In this scenario, each company’s emissions intensity was a more climate-friendly metric for investors to assess than each company’s absolute emissions. Canada would be taking a step back from achieving its Paris and net zero targets, but it would be increasing global absolute emissions by a smaller amount than had the aluminum been manufactured in the United States by Aluminum Pros Ltd. Carbon leakage is avoided.

What is the pathway forward?

So how and when should absolute emissions or emissions intensity be the measure of progress on climate change by policy makers and businesses? As unsatisfactory as this answer is, the correct answer is, it depends.

The world is undergoing an energy transition. New types of low-carbon, prosperity-creating economic activities are emerging, and these activities ought to be embraced. However, Canada’s transition to a lower carbon future will also include improving the environmental performance of existing, higher carbon economic activities well into the future—especially for goods and services that do not have easy, lower carbon substitutes. This is where maintaining economic competitiveness is so important for reducing emissions. As with the Choice Aluminum Co. scenario, if Canadian businesses can produce lower-emission goods and services than their international competitors, they can contribute to lowering global emissions intensity. But if they cannot compete on price as well as environmental performance, they may not get the chance.

Achieving Canada’s dual climate goals is theoretically possible if, as previously stated, measures of emissions intensity progress and economic prosperity improvements can pair with domestic absolute emissions cuts. But on the pathway to achieving this ambitious marriage of the two units of GHG measurement, pragmatic solutions—not all-or-nothing idealism—will help us achieve the dual climate goals.

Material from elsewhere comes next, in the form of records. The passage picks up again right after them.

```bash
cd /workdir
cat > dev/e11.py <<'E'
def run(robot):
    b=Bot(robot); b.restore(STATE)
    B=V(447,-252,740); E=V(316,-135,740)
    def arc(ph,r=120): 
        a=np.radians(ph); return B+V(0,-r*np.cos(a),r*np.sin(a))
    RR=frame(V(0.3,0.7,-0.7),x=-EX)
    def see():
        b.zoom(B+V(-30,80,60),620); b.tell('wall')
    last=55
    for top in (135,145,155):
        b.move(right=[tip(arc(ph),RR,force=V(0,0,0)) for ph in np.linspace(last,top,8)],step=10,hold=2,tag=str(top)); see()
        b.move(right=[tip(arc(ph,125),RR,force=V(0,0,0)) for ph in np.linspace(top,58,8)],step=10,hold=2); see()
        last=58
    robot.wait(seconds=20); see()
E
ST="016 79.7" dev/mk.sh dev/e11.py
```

Businesses and policy makers will need to embrace the transition to lower carbon substitute goods where possible and accept that emissions intensity progress in hard-to-decarbonize sectors may not immediately jive with domestic or global absolute emissions reductions even though they represent progress. Many more clean tech advances for these industries are needed to see their emissions intensity improvements overcome absolute emissions growth in these sectors.

For our part, we believe that with the right mix of policy support and private and public sector investment, achieving Canada’s net-zero target by 2050 is attainable. We’ll have more to say on achieving Canada’s emissions targets in the context of Alberta’s distinct economy in the weeks to come.